There's a lot of focus these days on bottle flavoring and carbonating of kombucha. Especially for those interested in home brewing kombucha, the simple reality is that most people got their start in 'buch through trying store-bought kombucha, making this focus understandable.
The issue I'd like to address is the effect RTD (ready-to-drink) kombucha has on home brewing efforts.
Carbonation - Nice, but necessary?
One resounding effect the RTD industry has had on nascent home brewers has been the viewpoint that kombucha is an effervescent beverage. I can't disagree that kombucha is highly desirable and refreshing as an effervescent beverage.
But does it have to be?
The answer is no. Un-carbonated kombucha is just as much kombucha as is carbonated 'buch. Just like un-carbonated water is still water, the carbonated counterpart still tastes fine and is refreshing.
Conversely, think about wine. The majority of wine available is not effervescent at all, but does that mean that champagne isn't wine?
My point is this - as a home brewer, your only responsibility is to yourself, to produce kombucha that you enjoy. To obtain an effervescent kombucha is a fun, often variable process, and a kind of seal of success, but is not necessary. You can flavor kombuchas based on this consideration; one of my favorites is mulled kombucha.
Is it more important to have good flavor or good carbonation?
In home brewing I try to put the greatest emphasis on flavor and let carbonation be a lesser concern, at least for home bottling. People with a keg and CO2 system can achieve carbonation very quickly.
We've all been there before. You are craving a tasty, flavorful kombucha (these are not mutually exclusive) so you head to the RTD aisle at the grocery store. You choose a bottle and go along on your way. Maybe it's too sweet, or perhaps too sour. It might even seem watered down. But hey! It's definitely carbonated.
The flavor should be spot-on, even if the carbonation isn't.
And it's clear enough RTD kombucha has hardly stepped beyond the constant flavor additions that make kombucha taste exactly like this or that fruit, herb or familiar beverage. Not to say these can't be delicious - but I'm pretty sure I know what, say, a beet tastes like, not to mention mangoes, or blueberries, ginger, etc. These are tried and true kombuchas that are classics and will always be delicious. We, as home brewers, can choose to accept or reject that same path and forge into uncharted territory.
What makes 'buch 'buch?
Tea is the heart and soul of kombucha
Kombucha is based on tea. Not on fruits, vegetables, spices etc. So why cover up your beautiful kombucha with other stuff that makes it taste like something else? Not that it can't be fun, or that it's not tasty. But we have the opportunity to create something totally unique and special.
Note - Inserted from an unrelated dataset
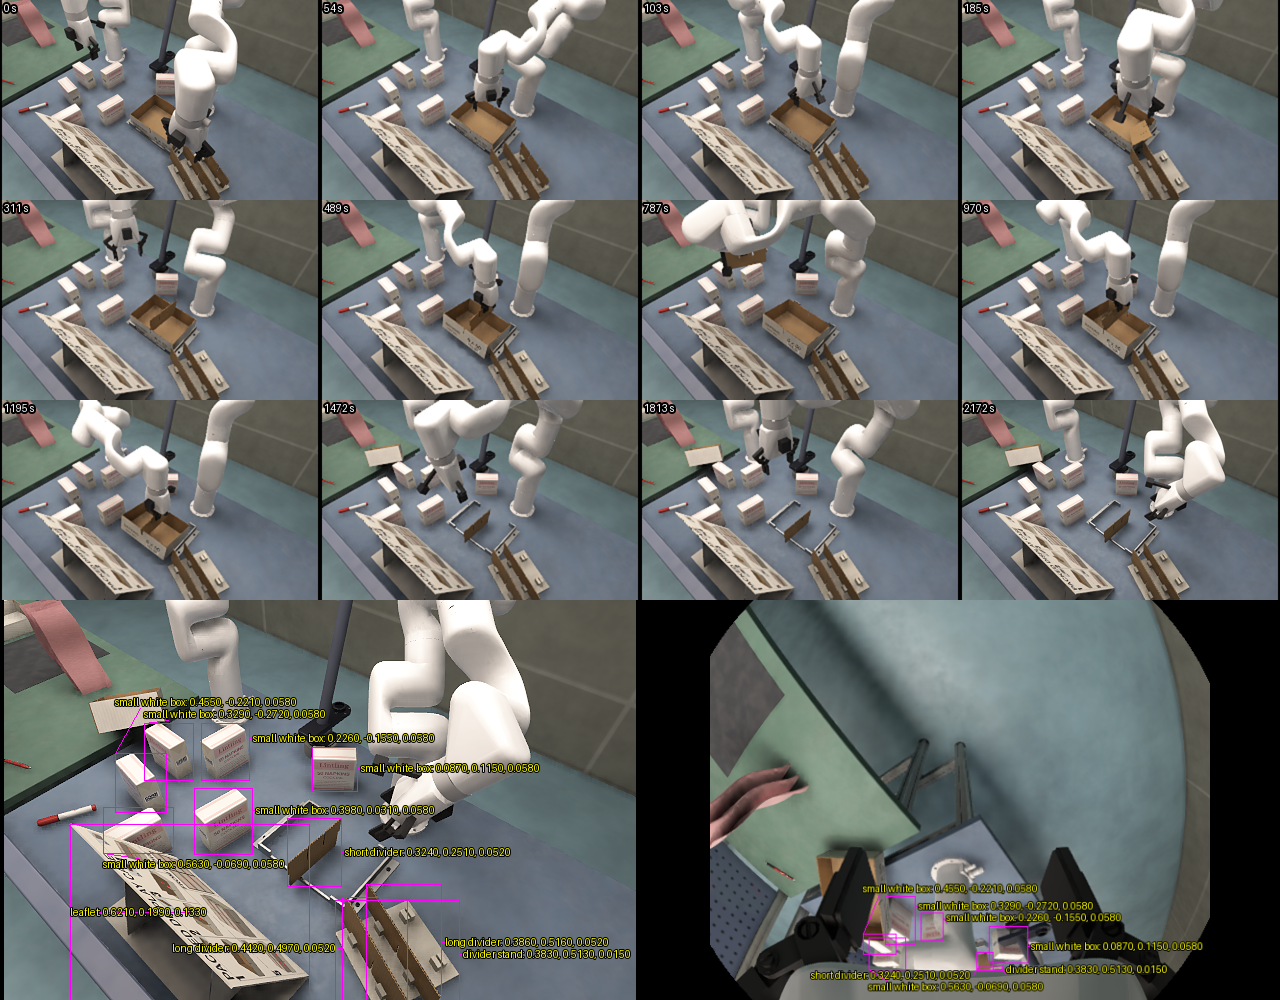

Set aside some of your brewing time, vessels, ingredients, etc. to resisting the emulation of any drink you've ever had before. Use the time to explore what makes 'buch interesting, rather than what makes 'buch taste familiar.
Sugar, water, culture, tea, and time.
The most important, simplest way to flavor your kombucha is with tea. It's not an optional ingredient. We'd be ignorant if we said we were familiar with, or even heard of all of the amazing varieties of tea that are available to us.
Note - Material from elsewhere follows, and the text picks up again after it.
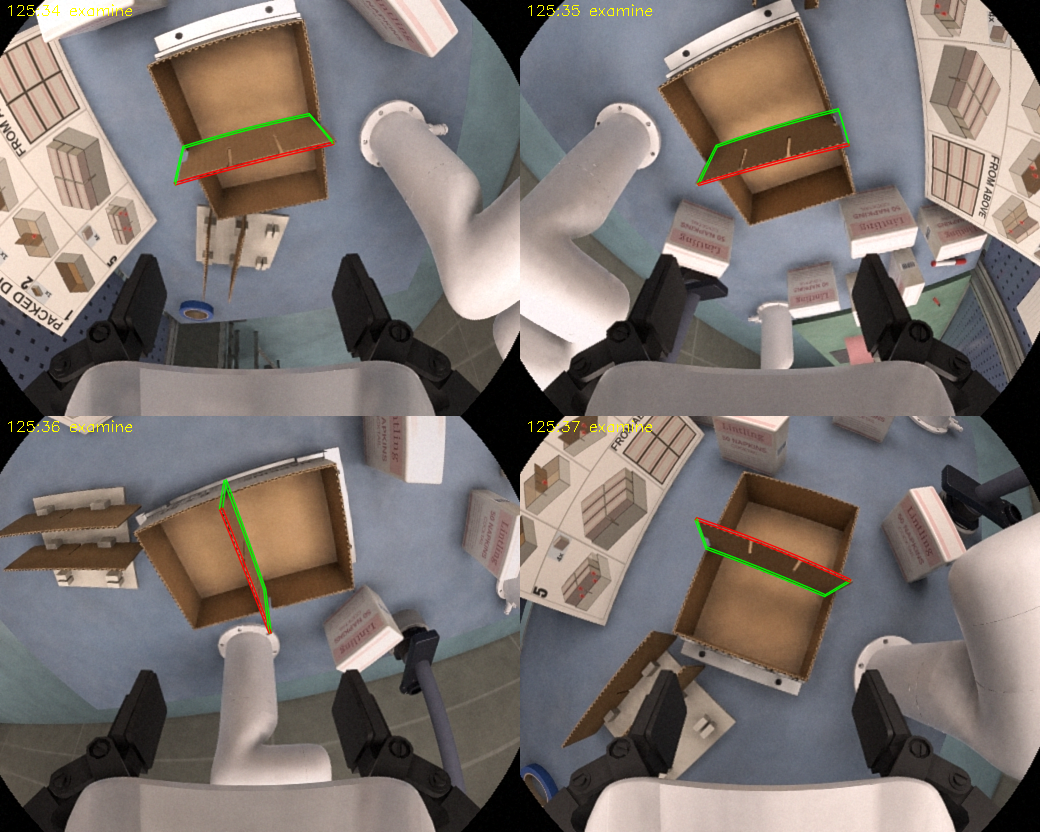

However, one of the most entertaining aspects of brewing is the use of combinations of herbs and spices, infused and fermented at the same time as the tea.
More thoughts on home brewing
Kombucha has only relatively recently become a retail product, and the real legacy of kombucha still remains inside the home. It's where cultures proliferate and change. They absorb our intent, our energy, our hand-selected ingredients. In home brewing, nothing is lost or forgotten, and everything is exactly as it should be, for better or worse.
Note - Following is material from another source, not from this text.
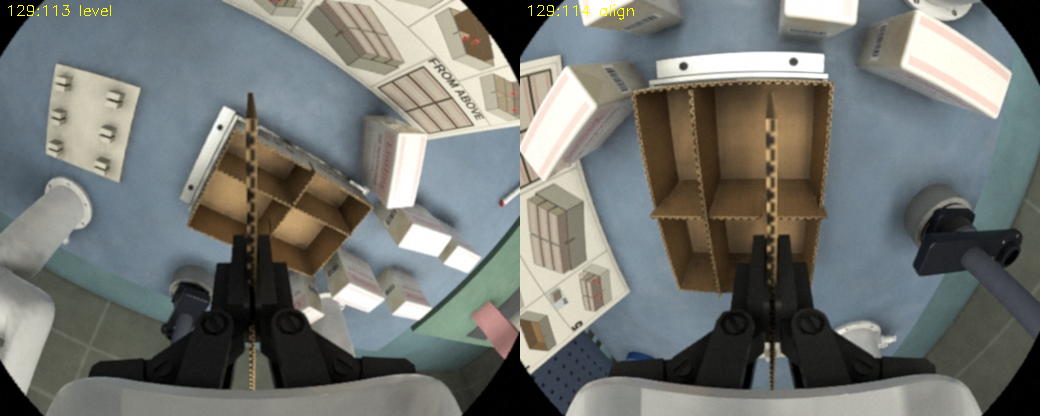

Your home-brewed kombucha has a much stronger microbiotic profile and robust nutritional makeup from not having been filtered, piped through machinery, force carbonated and otherwise stabilized to maintain promised shelf-life and alcohol content.
So please, don't feel required to emulate the RTD sector or to assess your own success in comparing your home brew to others'. Look to the tea, coordinate your steep, prioritize flavor, and success will find you.